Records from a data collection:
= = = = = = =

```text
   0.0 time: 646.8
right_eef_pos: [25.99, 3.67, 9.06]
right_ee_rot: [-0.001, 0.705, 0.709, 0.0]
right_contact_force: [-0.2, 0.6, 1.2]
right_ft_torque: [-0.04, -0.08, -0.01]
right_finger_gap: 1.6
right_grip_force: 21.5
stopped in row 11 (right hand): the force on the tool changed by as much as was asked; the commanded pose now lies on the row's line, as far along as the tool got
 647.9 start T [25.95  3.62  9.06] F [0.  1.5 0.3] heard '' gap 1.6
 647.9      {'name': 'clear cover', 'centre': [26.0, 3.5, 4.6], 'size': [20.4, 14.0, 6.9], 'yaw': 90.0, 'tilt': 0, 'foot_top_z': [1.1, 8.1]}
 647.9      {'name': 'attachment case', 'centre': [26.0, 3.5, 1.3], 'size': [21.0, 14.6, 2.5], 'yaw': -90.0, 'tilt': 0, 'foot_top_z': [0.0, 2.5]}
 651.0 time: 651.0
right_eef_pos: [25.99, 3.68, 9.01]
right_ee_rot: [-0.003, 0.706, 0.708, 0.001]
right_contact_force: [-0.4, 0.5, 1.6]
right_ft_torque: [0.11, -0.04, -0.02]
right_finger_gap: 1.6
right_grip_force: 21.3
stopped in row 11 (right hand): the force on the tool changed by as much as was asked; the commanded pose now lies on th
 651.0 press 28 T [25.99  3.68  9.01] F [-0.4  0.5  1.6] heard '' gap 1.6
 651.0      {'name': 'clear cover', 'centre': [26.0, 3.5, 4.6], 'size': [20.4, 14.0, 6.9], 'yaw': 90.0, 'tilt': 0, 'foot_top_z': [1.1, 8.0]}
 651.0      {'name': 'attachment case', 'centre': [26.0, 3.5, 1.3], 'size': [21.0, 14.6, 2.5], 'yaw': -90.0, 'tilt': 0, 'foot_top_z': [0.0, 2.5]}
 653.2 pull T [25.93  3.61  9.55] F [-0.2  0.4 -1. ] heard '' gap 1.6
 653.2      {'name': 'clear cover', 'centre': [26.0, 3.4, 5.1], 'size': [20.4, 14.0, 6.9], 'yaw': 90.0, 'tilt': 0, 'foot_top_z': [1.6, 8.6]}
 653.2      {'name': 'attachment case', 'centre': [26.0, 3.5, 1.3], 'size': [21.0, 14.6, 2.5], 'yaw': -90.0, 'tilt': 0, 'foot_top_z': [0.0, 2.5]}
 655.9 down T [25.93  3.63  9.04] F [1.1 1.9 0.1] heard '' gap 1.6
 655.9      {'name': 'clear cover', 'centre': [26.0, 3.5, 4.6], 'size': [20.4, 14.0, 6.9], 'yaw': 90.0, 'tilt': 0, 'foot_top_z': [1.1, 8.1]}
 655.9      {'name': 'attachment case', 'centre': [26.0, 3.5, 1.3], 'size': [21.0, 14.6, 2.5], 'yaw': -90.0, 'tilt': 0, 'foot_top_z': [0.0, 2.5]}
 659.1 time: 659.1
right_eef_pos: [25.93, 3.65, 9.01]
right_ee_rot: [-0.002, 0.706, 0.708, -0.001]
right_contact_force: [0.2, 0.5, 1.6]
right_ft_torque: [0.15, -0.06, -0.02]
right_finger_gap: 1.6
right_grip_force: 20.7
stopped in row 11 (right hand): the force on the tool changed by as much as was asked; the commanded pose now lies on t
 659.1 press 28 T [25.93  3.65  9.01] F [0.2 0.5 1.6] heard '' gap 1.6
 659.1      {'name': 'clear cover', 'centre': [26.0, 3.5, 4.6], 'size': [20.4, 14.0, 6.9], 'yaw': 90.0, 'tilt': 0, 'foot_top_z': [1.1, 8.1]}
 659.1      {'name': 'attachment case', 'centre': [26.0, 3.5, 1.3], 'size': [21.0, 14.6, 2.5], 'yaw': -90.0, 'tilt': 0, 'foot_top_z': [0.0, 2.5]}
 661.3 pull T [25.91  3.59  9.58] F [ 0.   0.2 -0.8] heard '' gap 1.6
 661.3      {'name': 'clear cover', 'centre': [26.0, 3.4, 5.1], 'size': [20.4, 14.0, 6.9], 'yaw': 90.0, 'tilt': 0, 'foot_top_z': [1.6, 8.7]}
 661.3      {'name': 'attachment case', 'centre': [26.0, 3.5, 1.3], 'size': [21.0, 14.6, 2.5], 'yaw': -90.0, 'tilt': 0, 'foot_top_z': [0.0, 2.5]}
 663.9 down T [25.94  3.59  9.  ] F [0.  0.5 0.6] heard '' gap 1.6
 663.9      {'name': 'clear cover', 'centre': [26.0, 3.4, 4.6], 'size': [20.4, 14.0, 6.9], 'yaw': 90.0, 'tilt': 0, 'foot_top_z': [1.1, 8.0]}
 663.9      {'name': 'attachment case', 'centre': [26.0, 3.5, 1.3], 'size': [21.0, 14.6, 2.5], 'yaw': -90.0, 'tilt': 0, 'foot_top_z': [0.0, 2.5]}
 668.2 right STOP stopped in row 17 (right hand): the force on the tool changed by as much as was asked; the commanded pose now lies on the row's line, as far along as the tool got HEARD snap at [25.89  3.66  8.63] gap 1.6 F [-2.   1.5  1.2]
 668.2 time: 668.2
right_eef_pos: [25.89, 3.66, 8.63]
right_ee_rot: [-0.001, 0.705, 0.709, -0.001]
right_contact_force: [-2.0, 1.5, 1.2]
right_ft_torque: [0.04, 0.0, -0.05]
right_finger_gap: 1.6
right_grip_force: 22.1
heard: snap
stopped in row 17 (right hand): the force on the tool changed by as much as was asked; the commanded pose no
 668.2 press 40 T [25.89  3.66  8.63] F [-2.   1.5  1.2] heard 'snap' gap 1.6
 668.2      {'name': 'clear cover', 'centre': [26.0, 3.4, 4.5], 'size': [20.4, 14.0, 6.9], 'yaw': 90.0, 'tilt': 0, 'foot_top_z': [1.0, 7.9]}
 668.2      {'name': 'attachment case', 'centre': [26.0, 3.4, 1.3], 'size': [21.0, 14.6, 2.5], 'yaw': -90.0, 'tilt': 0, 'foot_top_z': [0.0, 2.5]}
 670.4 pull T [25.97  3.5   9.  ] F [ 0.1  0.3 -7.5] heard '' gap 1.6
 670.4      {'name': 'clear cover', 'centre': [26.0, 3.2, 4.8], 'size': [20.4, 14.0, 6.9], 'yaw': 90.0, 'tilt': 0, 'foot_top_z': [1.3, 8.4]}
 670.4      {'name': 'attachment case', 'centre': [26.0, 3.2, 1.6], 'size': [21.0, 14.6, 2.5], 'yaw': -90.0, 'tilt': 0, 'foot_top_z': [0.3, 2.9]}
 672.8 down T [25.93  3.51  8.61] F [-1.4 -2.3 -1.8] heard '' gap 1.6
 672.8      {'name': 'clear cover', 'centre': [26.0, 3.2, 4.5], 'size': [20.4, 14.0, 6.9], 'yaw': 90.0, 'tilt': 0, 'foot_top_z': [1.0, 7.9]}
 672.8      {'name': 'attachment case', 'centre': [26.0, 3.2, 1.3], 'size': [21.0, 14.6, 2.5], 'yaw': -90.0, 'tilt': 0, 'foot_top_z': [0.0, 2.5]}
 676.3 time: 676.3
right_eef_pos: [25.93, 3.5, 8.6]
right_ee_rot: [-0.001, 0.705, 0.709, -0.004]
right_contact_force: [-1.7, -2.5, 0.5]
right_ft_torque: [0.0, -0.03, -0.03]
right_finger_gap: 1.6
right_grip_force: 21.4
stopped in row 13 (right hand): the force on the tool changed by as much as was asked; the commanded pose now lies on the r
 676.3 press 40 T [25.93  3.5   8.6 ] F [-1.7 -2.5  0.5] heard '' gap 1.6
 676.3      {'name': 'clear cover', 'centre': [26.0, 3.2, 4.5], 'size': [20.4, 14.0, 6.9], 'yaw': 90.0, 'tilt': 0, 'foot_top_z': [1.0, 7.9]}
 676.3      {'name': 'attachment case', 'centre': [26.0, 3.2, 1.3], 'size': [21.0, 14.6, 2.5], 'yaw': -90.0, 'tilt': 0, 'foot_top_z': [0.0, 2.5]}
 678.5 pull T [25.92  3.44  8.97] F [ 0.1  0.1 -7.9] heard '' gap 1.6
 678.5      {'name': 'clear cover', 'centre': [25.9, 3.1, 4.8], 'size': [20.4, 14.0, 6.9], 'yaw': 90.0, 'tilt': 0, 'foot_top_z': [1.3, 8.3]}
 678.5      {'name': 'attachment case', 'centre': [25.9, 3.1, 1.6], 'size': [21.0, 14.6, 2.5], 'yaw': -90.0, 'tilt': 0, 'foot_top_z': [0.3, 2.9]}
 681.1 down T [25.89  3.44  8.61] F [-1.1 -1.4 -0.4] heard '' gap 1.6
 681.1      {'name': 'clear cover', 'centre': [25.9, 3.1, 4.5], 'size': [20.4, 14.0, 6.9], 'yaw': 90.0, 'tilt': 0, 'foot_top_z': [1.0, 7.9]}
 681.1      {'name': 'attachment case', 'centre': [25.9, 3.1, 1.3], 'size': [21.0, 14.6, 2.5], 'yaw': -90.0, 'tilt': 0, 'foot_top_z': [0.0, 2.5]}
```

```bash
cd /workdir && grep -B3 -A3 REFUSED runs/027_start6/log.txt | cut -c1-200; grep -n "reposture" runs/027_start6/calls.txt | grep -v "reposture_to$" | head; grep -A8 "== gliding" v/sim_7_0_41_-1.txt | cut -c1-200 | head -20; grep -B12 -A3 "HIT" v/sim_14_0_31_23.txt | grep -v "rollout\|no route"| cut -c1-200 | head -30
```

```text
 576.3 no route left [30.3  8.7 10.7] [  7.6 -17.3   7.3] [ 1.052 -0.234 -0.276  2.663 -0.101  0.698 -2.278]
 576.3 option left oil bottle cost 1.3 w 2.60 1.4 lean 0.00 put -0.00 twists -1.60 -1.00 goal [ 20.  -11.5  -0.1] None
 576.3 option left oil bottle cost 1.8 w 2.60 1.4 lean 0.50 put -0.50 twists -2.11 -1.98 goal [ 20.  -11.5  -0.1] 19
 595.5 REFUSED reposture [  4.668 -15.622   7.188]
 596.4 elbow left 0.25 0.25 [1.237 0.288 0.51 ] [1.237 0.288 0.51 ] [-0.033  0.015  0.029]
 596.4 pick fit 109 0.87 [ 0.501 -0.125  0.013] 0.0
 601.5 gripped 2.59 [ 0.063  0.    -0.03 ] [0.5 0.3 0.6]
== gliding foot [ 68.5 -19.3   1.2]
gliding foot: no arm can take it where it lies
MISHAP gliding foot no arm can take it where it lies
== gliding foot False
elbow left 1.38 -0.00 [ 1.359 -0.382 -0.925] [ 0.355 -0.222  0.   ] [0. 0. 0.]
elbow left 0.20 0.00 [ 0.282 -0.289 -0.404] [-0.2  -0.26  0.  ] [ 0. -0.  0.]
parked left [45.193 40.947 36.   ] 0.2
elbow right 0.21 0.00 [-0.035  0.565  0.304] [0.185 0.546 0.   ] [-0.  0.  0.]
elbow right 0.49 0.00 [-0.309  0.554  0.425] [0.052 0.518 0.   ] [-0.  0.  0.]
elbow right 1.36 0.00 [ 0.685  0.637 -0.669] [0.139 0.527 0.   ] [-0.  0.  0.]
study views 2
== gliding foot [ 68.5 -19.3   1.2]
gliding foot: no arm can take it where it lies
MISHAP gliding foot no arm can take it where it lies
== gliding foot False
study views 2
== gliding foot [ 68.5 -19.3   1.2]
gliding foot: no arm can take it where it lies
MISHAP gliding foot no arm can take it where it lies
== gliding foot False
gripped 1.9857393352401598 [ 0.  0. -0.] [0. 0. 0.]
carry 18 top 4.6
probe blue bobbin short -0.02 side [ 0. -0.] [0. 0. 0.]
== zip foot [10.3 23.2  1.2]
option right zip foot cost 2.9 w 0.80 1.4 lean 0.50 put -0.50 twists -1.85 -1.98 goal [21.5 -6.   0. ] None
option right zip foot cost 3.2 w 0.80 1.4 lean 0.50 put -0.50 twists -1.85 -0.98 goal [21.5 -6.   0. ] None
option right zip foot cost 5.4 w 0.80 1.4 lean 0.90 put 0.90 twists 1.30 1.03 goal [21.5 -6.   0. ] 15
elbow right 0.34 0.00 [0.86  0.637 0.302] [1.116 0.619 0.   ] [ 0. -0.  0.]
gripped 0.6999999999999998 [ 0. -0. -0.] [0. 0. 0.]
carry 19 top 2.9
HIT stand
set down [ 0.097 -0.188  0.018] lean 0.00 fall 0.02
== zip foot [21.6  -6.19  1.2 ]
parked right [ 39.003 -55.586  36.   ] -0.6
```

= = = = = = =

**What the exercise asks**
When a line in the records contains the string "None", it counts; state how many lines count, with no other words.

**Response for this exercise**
3